Wahl in der Sonderverwaltungszone: Peking-Kritiker enttäuscht

Die Anhänger der Pekinger Regierung haben bei der Wahl in Hongkong knapp gewonnen. Patriotismus wird wohl trotzdem nicht an Schulen unterrichtet werden.

Hongkongs Verwaltungschef Leung Chun-ying. Bild: reuters

PEKING taz | Wochenlang haben Zehntausende Hongkonger gegen die Einführung von „Patriotismus-Unterricht“ und damit gegen die Führung in Peking protestiert - zuletzt zehn Tage am Stück vor dem Regierungssitz. Doch der Protest hat nicht ausgereicht. Bei den Parlamentswahlen am Sonntag gelang es den beiden Peking-freundlichen Parteien, zumindest so viel Stimmen zu bekommen, dass das Regierungslager stärkste parlamentarische Kraft in der chinesischen Sonderverwaltungszone bleibt.

Nach Angaben von Hongkongs Wahlbehörde errangen die drei demokratischen Oppositionsparteien zusammen 27 Sitze. Damit kommen sie zwar bei den insgesamt 40 zur freien Wahl stehenden Sitze auf mehr als die beiden finanzstarken Peking-freundlichen Parteien. Doch weitere 30 Sitze werden besetzt von Wirtschafts- und anderen Interessensvertretern und die sind meist Peking-freundlich.

Die Oppositionsparteien hatten sich vorher zu einer sogenannten „pandemokratischen Allianz“ verbündet und benötigten gemeinsam mindestens 24 Sitze, um etwa allzu prochinesische Gesetzesvorhaben zu verhindern. Dieses Ziel haben sie immerhin erreicht. Für eine Gesamtmehrheit von 35 reichte es aber nicht. Angesichts des Rückenwinds durch die Proteste ist die Enttäuschung groß. Der Chef der Demokratischen Partei, Albert Ho Chun-yan, trat zurück, nachdem seine Partei vier der vorher acht Sitze verlor.

Überschattet war die Wahl vom Streit um das neue Schulfach „Patriotismus“, das Chinas Regierung ab 2016 verpflichtend an allen Hongkonger Grund- und Mittelschulen einführen wollte. Dabei handelt es sich um eine Art Sozialkunde über das politische System der Volksrepublik, die aber wichtige Ereignisse wie die Niederschlagung der Demokratiebewegung vom 4. Juni 1989 auf dem Platz des Himmlischen Friedens in Peking ausschloss.

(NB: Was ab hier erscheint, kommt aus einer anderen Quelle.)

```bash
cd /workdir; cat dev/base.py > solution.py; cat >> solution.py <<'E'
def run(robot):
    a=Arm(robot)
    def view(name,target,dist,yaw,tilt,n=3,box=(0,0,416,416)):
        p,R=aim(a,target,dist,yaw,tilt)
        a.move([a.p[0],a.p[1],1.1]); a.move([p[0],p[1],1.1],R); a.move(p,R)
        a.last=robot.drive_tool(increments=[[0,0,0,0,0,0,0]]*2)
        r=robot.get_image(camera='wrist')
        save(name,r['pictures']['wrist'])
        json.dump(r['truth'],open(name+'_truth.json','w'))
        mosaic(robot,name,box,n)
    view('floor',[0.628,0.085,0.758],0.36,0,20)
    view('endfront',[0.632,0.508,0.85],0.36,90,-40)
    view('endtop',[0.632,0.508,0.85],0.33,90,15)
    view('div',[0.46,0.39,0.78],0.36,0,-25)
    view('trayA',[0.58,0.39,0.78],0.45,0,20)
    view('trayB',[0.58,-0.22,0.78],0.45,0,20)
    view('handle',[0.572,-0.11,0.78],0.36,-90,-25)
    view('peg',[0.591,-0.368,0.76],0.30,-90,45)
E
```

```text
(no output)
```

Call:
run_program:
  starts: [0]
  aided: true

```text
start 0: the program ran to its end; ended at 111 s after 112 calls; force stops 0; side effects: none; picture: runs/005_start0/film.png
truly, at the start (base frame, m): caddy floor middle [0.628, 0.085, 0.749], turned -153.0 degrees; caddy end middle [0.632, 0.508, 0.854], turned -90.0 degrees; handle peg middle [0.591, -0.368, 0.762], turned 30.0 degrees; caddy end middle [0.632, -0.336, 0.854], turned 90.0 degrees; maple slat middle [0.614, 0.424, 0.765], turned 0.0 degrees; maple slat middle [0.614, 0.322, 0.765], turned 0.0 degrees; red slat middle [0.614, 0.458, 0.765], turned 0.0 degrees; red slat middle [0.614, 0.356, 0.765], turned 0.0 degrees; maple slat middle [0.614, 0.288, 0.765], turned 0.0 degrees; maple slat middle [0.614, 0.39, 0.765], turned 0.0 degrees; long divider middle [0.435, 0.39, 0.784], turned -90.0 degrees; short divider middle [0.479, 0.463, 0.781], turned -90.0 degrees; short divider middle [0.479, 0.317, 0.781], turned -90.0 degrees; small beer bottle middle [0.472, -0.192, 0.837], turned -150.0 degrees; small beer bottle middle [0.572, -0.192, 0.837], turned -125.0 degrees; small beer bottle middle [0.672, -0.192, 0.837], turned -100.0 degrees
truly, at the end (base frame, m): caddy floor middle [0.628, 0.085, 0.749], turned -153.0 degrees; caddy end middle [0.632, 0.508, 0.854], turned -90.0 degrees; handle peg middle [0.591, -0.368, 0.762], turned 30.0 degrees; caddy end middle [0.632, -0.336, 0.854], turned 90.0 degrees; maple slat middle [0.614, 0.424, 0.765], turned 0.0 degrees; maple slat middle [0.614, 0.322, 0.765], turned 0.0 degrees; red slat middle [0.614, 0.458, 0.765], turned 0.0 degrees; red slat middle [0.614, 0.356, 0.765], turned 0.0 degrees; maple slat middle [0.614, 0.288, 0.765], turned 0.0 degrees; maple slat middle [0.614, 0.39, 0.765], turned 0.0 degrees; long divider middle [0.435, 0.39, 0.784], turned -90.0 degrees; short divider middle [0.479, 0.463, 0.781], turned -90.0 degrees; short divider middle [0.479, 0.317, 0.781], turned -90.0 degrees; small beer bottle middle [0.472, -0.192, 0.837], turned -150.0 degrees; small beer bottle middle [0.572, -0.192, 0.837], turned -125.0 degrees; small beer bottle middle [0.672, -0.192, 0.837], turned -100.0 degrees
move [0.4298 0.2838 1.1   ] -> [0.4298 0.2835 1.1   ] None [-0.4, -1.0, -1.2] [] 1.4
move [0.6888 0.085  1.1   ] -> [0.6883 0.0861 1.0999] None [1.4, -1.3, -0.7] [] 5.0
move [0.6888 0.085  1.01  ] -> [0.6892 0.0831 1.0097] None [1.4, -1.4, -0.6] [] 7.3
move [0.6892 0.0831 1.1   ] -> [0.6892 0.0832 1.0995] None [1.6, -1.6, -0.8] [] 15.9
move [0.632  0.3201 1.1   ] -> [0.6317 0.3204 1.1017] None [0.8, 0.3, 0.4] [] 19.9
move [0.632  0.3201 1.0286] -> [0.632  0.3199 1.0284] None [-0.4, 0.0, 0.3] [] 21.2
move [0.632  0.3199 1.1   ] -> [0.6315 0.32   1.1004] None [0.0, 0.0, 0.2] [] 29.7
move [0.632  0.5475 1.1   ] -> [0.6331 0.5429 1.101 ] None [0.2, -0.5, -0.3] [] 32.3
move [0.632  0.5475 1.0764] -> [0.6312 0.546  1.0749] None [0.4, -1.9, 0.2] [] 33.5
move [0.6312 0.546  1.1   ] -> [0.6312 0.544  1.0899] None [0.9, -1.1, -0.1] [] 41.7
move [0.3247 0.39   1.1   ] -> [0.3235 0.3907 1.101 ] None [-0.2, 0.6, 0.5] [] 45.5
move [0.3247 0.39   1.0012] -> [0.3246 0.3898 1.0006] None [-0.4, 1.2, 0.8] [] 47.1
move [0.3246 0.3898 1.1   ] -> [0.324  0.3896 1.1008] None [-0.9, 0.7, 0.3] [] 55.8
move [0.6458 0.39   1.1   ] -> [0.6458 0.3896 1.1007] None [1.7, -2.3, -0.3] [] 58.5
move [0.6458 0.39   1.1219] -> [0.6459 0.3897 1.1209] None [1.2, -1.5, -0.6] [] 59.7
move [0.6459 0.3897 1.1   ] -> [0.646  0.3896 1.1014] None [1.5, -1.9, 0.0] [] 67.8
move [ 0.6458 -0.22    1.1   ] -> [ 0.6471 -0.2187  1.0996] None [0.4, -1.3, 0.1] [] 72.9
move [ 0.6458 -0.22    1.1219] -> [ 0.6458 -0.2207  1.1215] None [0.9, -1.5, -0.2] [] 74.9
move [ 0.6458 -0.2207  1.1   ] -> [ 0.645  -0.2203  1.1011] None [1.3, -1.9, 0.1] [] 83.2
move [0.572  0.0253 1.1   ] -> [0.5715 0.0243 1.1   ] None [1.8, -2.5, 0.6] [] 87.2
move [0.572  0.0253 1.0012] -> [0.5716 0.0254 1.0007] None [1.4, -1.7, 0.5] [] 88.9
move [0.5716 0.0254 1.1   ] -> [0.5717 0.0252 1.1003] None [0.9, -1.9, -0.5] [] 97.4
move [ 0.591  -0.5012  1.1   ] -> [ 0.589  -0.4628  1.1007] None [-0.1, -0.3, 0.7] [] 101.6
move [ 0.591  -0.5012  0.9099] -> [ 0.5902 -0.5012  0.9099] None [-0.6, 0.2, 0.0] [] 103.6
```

Zehntausende haben in den vergangenen Wochen auf Hongkongs Straßen gegen dieses Vorhaben protestiert, darunter auch viele Lehrer. Sie sehen darin den Versuch Pekings einer prochinesischen „Gehirnwäsche“. Was Chinas Führung als besonders provokant empfunden haben dürfte: Die Demonstranten hatten aus Gips eine Freiheitsstatue aufgestellt. Die selbe Symbolik nutzten bereits die Studenten bei den Pekinger Protesten 1989.

Was das Schulfach betrifft, gab sich Hongkongs Regierungschef Leung Chun-ying angesichts des starken Widerstands am Tag vor den Wahlen kompromissbereit und überließ die Einführung nun den Schulen. Eigentlich sollte das Fach mit Beginn des Schuljahrs Anfang September bereits unterrichtet werden.

Hongkong war bis 1997 britische Kronkolonie und ist seitdem eine Sonderverwaltungszone innerhalb der Volksrepublik mit eigenem Rechtssystem sowie Presse- und Meinungsfreiheit. Peking hat versprochen, dass 2017 erstmals Hongkongs Regierungschef direkt gewählt wird, 2020 dann auch das Parlament. Die Wahl galt jetzt als Stimmungsbild, ob sich die Hongkonger 15 Jahre nach der Rückgabe stärker mit der Volksrepublik identifizieren.